Yeah but then how do you attract game developers to your engine?

It becomes a chicken and egg problem: consoles won't support the engine unless there's a demand for the games, developers won't make the games unless there is support for consoles.

[–] tabular@lemmy.world 1 points 11 months ago (1 children)

Baby steps. One dev here, one user there.

[–] FaeDrifter@midwest.social 2 points 11 months ago (1 children)

But what if we would rather have an engine that's good?

[–] tabular@lemmy.world 1 points 11 months ago (1 children)

Good for what? I'd argue software freedom aught to be your priority.

[–] FaeDrifter@midwest.social 1 points 11 months ago (1 children)

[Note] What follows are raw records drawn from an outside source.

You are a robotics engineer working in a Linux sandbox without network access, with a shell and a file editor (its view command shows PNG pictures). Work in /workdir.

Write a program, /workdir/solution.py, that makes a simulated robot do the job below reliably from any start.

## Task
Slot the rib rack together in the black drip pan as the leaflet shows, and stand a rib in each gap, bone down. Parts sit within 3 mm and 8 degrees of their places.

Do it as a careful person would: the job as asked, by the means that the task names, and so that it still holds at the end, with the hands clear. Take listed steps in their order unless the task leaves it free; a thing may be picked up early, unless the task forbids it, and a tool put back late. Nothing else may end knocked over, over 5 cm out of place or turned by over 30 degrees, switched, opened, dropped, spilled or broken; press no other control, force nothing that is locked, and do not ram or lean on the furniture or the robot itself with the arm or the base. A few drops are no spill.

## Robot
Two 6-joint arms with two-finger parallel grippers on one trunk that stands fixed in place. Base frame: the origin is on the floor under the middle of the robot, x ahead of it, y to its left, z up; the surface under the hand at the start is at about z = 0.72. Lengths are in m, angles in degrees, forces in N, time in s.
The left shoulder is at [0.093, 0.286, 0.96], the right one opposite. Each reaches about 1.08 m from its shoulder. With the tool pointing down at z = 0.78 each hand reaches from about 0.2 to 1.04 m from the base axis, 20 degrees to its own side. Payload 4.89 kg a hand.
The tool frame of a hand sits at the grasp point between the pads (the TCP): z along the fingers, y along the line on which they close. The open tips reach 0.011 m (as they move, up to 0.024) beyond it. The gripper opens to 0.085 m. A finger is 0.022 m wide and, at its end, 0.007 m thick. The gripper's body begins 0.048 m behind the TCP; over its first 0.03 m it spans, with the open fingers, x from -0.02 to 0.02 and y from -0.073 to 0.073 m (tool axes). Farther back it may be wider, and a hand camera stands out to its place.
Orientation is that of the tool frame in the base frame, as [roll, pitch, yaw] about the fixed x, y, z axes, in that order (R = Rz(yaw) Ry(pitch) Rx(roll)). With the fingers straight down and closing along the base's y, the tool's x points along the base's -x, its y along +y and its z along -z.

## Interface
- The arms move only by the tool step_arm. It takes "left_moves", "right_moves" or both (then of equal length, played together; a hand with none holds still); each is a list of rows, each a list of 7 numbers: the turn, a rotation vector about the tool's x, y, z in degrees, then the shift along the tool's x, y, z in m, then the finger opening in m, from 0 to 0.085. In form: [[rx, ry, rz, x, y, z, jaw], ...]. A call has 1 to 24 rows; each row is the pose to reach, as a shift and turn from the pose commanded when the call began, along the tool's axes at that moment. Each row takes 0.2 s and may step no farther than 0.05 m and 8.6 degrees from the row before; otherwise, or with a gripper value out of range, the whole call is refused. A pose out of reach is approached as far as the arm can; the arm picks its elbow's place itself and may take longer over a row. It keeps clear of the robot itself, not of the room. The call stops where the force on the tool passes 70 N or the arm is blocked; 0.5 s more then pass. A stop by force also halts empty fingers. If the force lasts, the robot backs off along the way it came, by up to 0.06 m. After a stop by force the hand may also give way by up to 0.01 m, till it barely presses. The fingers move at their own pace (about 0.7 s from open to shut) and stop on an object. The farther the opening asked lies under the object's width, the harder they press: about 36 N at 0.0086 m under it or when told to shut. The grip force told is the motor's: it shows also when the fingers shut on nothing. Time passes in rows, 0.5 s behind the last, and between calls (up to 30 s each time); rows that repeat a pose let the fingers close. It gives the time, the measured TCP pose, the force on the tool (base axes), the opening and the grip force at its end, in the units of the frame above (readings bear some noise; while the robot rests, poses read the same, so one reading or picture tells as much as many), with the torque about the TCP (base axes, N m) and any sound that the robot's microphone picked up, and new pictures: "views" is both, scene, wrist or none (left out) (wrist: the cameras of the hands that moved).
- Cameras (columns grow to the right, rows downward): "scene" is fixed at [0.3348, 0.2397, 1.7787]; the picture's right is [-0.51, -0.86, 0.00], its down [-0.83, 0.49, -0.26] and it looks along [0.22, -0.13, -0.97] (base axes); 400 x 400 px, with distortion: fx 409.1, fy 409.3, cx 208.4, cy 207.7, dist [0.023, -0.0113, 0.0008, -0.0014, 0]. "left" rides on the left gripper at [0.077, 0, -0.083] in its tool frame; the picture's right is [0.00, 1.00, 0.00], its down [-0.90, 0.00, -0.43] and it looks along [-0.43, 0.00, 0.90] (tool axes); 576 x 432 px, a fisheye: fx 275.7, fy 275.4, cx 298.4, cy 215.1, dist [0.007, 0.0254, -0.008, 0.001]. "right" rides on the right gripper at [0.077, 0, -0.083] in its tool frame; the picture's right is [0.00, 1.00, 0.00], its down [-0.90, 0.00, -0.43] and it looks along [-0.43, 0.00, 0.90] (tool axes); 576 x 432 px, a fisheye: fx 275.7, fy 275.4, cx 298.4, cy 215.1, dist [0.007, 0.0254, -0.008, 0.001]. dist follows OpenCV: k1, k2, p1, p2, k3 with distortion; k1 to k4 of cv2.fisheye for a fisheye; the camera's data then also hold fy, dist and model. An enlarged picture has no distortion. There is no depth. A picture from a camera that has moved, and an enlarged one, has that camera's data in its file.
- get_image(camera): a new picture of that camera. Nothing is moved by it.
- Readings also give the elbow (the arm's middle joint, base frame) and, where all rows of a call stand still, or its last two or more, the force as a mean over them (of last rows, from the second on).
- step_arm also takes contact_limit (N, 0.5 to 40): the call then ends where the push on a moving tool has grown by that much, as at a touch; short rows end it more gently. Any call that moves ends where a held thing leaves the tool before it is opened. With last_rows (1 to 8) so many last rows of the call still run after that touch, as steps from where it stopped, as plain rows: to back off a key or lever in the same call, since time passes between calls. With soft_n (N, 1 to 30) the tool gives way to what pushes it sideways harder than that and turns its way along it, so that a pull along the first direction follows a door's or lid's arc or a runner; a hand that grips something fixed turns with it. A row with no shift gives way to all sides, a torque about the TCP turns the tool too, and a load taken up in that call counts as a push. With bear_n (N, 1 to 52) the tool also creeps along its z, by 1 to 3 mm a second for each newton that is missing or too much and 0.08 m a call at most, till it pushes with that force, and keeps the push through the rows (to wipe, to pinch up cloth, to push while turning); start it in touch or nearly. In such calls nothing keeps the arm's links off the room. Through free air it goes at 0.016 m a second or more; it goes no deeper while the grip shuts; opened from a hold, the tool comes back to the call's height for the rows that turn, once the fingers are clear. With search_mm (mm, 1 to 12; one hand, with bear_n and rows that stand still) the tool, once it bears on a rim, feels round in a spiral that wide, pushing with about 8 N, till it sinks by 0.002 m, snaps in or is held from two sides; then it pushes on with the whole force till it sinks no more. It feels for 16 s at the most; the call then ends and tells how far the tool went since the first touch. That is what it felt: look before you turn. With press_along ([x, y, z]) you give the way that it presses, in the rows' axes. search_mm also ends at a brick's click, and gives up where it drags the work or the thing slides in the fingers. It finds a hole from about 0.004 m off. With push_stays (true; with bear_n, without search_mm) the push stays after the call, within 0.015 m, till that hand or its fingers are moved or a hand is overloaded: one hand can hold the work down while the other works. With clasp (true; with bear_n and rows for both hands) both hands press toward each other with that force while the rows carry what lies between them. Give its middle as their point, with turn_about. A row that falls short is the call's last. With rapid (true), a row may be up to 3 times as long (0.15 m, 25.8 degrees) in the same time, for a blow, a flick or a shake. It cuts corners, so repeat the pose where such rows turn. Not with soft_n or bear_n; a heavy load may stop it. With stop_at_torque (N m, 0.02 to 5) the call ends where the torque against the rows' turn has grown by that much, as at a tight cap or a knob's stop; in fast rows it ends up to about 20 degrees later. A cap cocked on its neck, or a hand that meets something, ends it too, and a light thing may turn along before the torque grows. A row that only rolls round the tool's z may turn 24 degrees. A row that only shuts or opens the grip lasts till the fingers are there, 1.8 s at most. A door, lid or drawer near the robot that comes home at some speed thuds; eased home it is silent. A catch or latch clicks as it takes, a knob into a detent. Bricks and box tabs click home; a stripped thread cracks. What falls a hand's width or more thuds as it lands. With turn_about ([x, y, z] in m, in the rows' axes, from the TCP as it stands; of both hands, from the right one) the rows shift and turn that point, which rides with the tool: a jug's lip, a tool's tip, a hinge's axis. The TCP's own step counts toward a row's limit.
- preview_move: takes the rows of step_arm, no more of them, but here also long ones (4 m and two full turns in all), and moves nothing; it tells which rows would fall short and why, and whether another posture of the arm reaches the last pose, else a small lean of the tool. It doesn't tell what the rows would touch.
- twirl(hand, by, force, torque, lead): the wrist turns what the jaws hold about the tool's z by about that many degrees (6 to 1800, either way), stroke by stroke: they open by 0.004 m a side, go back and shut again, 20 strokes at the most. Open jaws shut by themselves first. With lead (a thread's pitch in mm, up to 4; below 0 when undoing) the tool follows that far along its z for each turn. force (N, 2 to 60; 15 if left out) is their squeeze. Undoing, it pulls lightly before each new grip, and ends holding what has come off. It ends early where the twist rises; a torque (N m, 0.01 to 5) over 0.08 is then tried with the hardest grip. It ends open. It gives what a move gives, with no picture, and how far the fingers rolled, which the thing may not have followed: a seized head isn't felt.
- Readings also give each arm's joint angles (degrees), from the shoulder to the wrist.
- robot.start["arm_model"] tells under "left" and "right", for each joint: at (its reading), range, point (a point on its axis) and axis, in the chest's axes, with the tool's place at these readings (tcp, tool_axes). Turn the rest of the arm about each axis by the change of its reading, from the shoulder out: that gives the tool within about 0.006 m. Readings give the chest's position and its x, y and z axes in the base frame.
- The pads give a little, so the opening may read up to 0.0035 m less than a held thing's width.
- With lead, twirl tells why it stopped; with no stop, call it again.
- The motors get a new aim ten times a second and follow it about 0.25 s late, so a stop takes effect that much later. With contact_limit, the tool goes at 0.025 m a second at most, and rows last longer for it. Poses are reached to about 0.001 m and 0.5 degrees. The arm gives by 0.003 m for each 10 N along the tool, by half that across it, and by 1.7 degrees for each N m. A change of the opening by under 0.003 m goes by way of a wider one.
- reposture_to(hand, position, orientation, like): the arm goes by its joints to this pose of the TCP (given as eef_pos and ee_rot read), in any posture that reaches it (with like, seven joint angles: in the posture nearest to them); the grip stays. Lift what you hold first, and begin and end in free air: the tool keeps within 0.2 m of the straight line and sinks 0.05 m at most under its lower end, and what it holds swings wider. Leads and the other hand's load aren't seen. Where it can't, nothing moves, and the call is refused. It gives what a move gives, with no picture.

So why even bother with a game engine? Write your rending from scratch and it's as free as you want.

[–] tabular@lemmy.world 1 points 11 months ago

Godot Engine creator explaining why everyone wins when the ecosystem is open - Godot as an Open Ecosystem – Juan Linietsky (GDC 2023).

[–] NocturnalMorning@lemmy.world 2 points 11 months ago

I didn't say I like it, but it's the reality of console dev right now, and consoles are a huge part of market indie devs will miss out on without having that access, and they are already doing dev with limited funds and resources.